*Cobertura realizada em conjunto com Bianca Lopes e Ruy Machado.
Além de ser acusada por exercício ilegal da profissão e maus-tratos, podendo até ser indiciada por tortura, a dona da creche, supostamente clandestina, situada no bairro de São José do Imbassaí, em Maricá, pode ter participação no tráfico de crianças. A informação é de uma mãe que, em 2007, tinha duas crianças matriculadas na unidade e sem condições financeiras para arcar com as mensalidades, teria sido convencida a aceitar uma proposta feita pela proprietária da creche e dado suas duas filhas, uma de dois e outra de quatro anos, a dois casais apresentados pela mulher.
Segundo a denunciante, Aline Canavarro Francisco, 26 anos, a história começou em 2007, quando suas duas filhas ficavam na creche e ela mesma chegou a morar um tempo no imóvel. Na época, sem ter condição para pagar as mensalidades e passando por necessidades financeiras, a proprietária sugeriu que ela doasse as meninas para outros casais que tivessem condição de criá-las. Aline negou a proposta e imediatamente deixou a casa, indo buscar abrigo na casa de sua mãe, em Itaboraí. Durante o percurso recebeu uma ligação, esta seria do suposto marido da dona da creche, e ele pedia que Aline retornasse, pois tinha algo muito importante para tratar com ela.
“Quando cheguei de volta à casa estavam dois casais desconhecidos. Eles falaram várias coisas e me convenceram a deixar as crianças irem com estas pessoas. Acreditei que seria melhor para as meninas, pois eu não tinha condições de cuidar delas. Eles me garantiram que eu não deixaria de vê-las, principalmente nas datas comemorativas, mas desde então (2007) não vejo minhas filhas”, disse Aline Canavarro.
Após ter deixado as crianças com os dois casais, a mãe verdadeira vem travando uma batalha para tentar reaver as meninas. De acordo com ela, um registro de ocorrência chegou a ser feito na 82ª DP (Maricá), além de ter procurado o Conselho Tutelar da cidade. Aline Canavarro também falou que na terça-feira procurou o Fórum da cidade e lá teria tido a informação que uma das filhas poderia estar em Belford Roxo.
“Me arrependo amargamente do que fiz, se entreguei minhas filhas é porque achei que elas poderiam ter uma vida melhor. Minha mãe e meu marido, na época, foram contra minha decisão”, declarou.
Polícia Civil investiga tortura a bebês
A dona da creche em São José de Imbassaí é acusada de agredir as mais de 14 crianças que ela cuidava. A creche seria clandestina e, segundo os pais, a única opção para deixar as crianças na área que não possui creche da prefeitura. As imagens foram feitas por uma filha adotiva da proprietária do estabelecimento. Porém, no segundo depoimento da menina, que possui 14 anos, ela mudou a versão dos fatos e disse que ela teria amarrado as crianças e feito as fotos em troca de atenção. Uma gravação mostraria que a menor foi convencida pela mãe a mudar o testemunho.

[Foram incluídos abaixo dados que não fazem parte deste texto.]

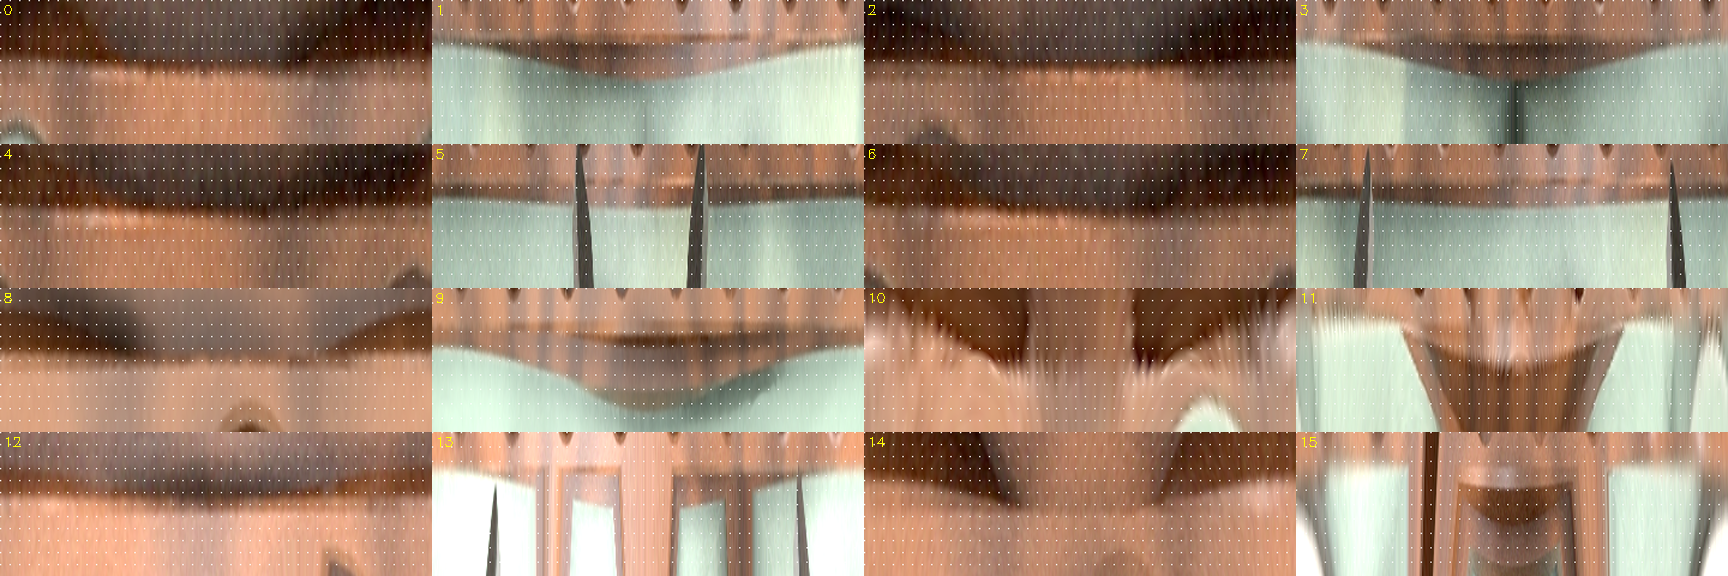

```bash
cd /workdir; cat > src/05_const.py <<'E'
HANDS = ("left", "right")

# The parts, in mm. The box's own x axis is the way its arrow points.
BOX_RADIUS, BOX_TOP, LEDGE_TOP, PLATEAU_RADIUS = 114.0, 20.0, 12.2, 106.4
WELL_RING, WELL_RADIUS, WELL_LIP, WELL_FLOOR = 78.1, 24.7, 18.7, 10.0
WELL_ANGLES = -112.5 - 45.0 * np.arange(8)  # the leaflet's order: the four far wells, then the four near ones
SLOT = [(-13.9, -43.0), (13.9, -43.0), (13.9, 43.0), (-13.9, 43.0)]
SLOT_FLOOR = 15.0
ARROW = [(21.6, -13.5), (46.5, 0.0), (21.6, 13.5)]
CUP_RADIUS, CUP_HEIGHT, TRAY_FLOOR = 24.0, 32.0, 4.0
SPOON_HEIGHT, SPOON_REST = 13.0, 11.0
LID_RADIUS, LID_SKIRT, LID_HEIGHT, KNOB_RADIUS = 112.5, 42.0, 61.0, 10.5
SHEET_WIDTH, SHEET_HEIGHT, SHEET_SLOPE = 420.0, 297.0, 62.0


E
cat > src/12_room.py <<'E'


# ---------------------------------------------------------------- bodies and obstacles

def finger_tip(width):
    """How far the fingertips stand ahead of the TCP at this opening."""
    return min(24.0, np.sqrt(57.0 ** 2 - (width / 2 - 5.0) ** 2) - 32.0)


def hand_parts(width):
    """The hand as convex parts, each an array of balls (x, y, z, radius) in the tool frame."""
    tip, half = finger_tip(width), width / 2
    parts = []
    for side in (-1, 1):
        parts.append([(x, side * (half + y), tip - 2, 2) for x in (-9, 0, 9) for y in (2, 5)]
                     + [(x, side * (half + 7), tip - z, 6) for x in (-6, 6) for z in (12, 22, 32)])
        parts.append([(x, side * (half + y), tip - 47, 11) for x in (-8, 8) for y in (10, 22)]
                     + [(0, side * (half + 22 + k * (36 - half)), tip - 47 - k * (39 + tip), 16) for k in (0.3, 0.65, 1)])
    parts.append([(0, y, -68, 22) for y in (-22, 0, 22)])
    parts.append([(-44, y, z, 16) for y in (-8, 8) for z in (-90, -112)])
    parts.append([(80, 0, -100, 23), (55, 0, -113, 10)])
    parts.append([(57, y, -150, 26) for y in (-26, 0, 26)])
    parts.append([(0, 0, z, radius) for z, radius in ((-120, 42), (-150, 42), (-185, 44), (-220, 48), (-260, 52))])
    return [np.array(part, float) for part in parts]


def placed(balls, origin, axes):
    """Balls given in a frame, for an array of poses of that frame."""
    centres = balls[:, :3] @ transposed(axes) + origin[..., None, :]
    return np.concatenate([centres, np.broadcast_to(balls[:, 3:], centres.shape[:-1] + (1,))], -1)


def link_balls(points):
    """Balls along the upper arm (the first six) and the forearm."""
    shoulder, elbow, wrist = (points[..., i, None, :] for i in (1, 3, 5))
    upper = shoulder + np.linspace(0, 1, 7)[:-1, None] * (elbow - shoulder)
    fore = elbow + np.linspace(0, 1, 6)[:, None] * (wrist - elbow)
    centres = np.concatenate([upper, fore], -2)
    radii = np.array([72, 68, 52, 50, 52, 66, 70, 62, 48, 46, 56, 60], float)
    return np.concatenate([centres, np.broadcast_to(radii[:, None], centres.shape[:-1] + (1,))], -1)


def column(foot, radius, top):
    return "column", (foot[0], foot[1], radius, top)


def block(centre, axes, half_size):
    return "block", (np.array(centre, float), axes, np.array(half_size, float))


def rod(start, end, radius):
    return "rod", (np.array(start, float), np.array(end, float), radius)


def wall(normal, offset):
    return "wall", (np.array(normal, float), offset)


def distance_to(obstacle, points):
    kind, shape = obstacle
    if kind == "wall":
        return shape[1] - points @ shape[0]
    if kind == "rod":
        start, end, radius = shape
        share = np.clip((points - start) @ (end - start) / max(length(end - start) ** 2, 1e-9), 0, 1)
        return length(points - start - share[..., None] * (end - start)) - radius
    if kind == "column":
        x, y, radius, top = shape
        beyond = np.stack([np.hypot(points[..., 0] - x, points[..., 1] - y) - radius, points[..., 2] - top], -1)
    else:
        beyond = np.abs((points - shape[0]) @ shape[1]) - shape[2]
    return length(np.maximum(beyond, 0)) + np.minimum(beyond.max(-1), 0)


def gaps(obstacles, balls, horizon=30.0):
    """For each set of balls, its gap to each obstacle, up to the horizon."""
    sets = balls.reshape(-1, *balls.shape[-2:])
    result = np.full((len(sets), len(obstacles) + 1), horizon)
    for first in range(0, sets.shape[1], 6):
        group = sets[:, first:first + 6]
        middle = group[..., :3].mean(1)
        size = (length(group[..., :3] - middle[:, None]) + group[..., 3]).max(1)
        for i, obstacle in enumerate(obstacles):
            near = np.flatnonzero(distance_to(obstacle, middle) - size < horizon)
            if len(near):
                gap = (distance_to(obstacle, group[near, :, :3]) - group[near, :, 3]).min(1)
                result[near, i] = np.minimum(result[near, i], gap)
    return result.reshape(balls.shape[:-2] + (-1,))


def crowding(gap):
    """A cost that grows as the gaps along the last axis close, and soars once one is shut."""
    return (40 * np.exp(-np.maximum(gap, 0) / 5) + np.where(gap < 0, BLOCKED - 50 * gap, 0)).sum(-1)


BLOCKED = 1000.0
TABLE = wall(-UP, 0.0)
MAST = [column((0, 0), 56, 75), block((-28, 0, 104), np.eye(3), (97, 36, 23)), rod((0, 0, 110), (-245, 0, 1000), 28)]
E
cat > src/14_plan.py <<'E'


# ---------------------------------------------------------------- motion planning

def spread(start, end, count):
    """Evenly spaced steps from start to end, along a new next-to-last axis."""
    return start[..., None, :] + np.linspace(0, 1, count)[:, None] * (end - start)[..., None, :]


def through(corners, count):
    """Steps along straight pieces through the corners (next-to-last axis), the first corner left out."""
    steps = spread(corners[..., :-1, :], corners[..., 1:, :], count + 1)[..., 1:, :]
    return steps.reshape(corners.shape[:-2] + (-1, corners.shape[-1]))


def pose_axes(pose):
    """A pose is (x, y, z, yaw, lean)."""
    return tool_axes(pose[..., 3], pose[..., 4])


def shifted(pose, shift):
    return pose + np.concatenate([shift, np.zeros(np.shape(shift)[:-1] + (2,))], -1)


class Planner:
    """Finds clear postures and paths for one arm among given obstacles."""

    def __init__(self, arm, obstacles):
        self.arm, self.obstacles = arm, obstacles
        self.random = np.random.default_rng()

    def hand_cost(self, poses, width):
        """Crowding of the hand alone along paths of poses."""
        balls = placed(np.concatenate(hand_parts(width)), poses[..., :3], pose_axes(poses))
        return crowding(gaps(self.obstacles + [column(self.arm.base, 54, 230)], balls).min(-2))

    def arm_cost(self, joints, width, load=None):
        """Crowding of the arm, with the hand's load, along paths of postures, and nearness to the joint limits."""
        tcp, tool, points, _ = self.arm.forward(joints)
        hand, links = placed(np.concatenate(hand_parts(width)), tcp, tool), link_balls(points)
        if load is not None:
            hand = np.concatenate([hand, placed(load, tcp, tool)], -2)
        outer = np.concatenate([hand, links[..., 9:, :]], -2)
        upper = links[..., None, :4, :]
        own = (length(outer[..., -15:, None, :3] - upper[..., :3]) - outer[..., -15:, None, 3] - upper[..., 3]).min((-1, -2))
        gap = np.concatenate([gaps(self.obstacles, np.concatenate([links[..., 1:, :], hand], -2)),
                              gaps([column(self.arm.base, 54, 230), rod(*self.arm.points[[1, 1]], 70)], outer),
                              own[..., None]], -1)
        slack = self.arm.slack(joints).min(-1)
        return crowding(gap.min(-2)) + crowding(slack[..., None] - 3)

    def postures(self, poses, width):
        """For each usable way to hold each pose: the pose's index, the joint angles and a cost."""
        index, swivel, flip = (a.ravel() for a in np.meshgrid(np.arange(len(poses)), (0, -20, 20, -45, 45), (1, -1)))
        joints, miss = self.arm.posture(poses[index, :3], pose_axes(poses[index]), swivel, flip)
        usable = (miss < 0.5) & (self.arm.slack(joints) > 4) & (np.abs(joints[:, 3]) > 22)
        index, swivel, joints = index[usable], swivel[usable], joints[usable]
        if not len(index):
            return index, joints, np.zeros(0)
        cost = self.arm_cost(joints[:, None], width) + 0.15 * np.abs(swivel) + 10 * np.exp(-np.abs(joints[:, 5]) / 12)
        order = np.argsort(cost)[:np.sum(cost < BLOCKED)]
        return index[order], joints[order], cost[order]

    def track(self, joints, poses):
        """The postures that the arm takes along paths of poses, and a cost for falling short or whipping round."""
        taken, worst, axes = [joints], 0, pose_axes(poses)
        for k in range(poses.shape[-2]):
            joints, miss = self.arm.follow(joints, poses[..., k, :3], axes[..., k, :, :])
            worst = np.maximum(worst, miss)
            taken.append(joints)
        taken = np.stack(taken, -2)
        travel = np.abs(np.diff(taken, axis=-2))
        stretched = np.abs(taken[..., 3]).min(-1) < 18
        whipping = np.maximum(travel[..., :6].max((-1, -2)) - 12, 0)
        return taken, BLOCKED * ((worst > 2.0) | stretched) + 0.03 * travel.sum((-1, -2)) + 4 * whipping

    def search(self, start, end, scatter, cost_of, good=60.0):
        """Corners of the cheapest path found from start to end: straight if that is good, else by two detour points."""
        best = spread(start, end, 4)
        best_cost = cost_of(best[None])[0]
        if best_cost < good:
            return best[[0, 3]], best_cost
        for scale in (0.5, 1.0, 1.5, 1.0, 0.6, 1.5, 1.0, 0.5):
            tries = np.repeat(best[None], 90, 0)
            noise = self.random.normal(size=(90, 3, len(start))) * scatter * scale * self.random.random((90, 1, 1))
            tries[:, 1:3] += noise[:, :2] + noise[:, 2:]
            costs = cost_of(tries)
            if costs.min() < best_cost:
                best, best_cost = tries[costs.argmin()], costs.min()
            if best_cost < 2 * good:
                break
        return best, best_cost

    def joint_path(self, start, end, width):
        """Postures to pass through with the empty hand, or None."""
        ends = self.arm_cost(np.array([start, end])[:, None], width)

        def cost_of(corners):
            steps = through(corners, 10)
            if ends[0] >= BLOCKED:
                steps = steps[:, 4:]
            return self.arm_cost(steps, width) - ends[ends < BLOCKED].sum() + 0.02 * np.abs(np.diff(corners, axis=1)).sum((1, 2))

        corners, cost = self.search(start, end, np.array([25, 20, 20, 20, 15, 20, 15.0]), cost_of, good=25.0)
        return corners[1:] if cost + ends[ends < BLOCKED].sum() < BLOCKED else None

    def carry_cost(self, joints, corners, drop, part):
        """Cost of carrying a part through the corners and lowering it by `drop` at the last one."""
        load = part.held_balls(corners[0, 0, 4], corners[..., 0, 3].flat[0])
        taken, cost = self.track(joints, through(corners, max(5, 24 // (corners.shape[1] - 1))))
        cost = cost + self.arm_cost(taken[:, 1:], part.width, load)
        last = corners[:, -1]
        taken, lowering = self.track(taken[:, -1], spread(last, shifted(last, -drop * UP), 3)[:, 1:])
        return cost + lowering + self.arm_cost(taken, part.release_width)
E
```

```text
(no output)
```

Segundo as mães, no último dia 5 de julho elas receberam as imagens das crianças amarradas e amordaçadas e no dia seguinte foram prestar queixa na 82ª DP (Maricá). A proprietária da creche não tinha funcionários e cuidava das crianças com ajuda da filha adotiva de 14 anos. A creche funcionaria há 15 anos e a mulher cobraria entre R$ 110 e R$ 180 por criança.
Conforme o delegado titular da 82ª DP (Maricá), José William de Medeiros, a dona da creche não está foragida e vai responder por exercício ilegal da profissão e maus-tratos. A tipificação de tortura será apurada no decorrer da investigação.
A menor de 14 anos será ouvida novamente para confrontar as diferentes versões dos depoimentos. As crianças passaram por exame de corpo de delito e o prazo para o resultado dos laudos é de 15 dias. O CD com a gravação em que uma mulher, supostamente a dona da creche, conversa com uma menina, que seria a menina responsável pelas fotos que mostram os maus-tratos às crianças, e tenta convencê-la a dar um depoimento favorável a seu favor, também já está em poder da polícia.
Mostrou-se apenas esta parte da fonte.